2011-04 RUN-PROGRAM reimplemented with CreateProcess, adapted for recent lowio-to-handles revolution. Foreign thread callbacks added for 64-bit Windows as well. Prevent XMM context corruption in some places.
2011-05 Support 64-bit WindowsXP, which rejects PAGE_EXECUTE_WRITECOPY. Initial take on pathnames longer than MAX_PATH. More RUN-PROGRAM fixes. Fix an incomplete redefinition of FILE-POSITION in sb-simple-streams, thus reenabling FILE-POSITION for Gray streams.
2011-06 System error message formatting improvements. Explicit gc-safepoint calls went away completely. Added C-side code to allow using some other file than currently-running SBCL as an executable prefix. Use CreateProcess(NULL,...) again to get :search t behavior in run-program, taking extra measures to make it deterministic this time.
2011-07 Unified error handling in win32_unix_* I/O wrappers, to avoid interpretative differences for overlapped and synchronous completion. No save-fp-and-pc on gc-safepoint builds by default (when building SBCL itself): we shouldn't need it when we have a backup frame pointer chain.
2011-08 Some patches start getting into mainline. Some conflicts on merges, but fewer than expected. Real implementation of over-MAX_PATH namestrings.

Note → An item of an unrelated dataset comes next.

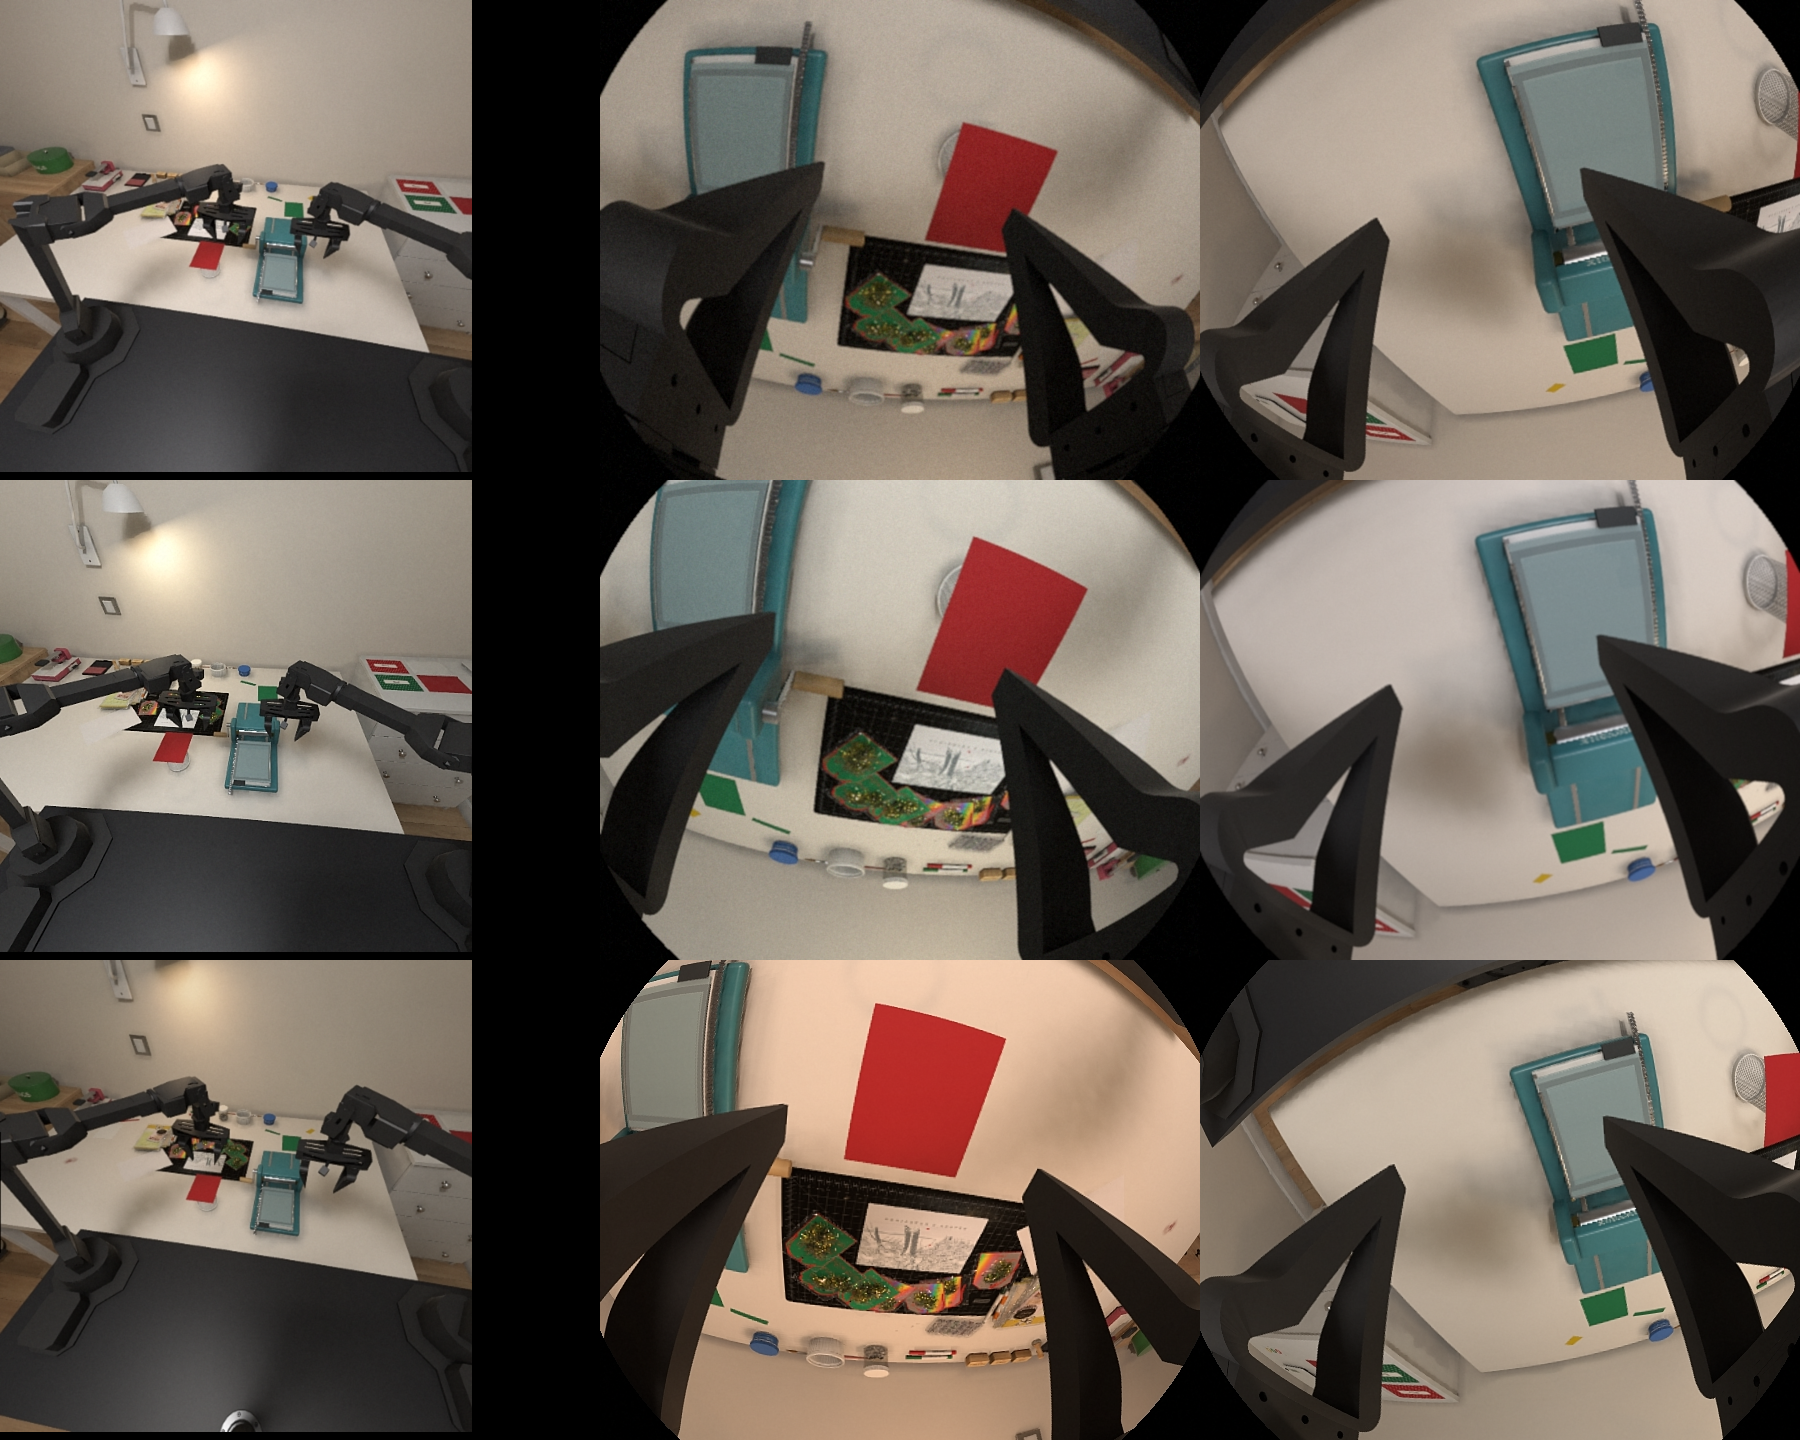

Directory operations don't use MSVCRT anymore: everything ported to kernel32 calls. UNC pathname representation altered, so it becomes possible to distinguish //C/Thing and C:/Thing. Added Control-C handler, making it as similar as possible to SIGINT handler on unix. Fixed thread and fiber lifetime management to allow foreign callback invocation from TLS callbacks of loaded DLL. Allow another executable with embedded core for --core argument.
2011-09 Fixed stepping, breakpoints, non-encapsulation traces on Windows. A huge pile of my own dead code removed. An attempt to handle control stack overflow without crashing (still fails on Wine in some circumstances).
2011-10 Merged wide fixnums from mainline. Fixed some local issues; tracked down a non-local bug (ROOM issue). Enabled core compression support for Windows (now used for my stand-alone executables). Fixed an accidental limitation of dynamic space size on 64-bit Windows to 4G.
2011-11 Fixed various non-Windows issues, starting with threaded Linux builds. Ported sb-dynamic-core (prepopulated linkage table) to Linux/FreeBSD 64/32-bit multithreaded/unithreaded combinations, except */64-bit/unithreaded. Merged Nikodemus Siivola's threading code (fewer problems than expected: implementing futexes was a right decision, as it turns out).
At this stage, your donations and support are very important. However, one thing is even more important for SBCL on Windows: restoring its reputation on that platform.
Since the appearance of Windows port, a huge pile of material accumulated on the Net, pointing at the port's shortcomings, problems, and bugs, up to the point of discommending its use altogether. Many of those problems are already solved by this project, but it can be a long time until it's known widely.
If you have a positive experience with my version of SBCL for Windows, please recommend it to other users: share a link to the project's wiki homepage on github (or to the page you're reading now).
If you found a problem or want a new feature in SBCL for Windows, feel free to share it as well. I recommend to use an appropriate bug tracker for this kind of content to ensure that your future readers will get up-to-date information on fixes and improvements related to the problem: either my issue tracker for SBCL/Windows fork, or the mainline SBCL bugtracker.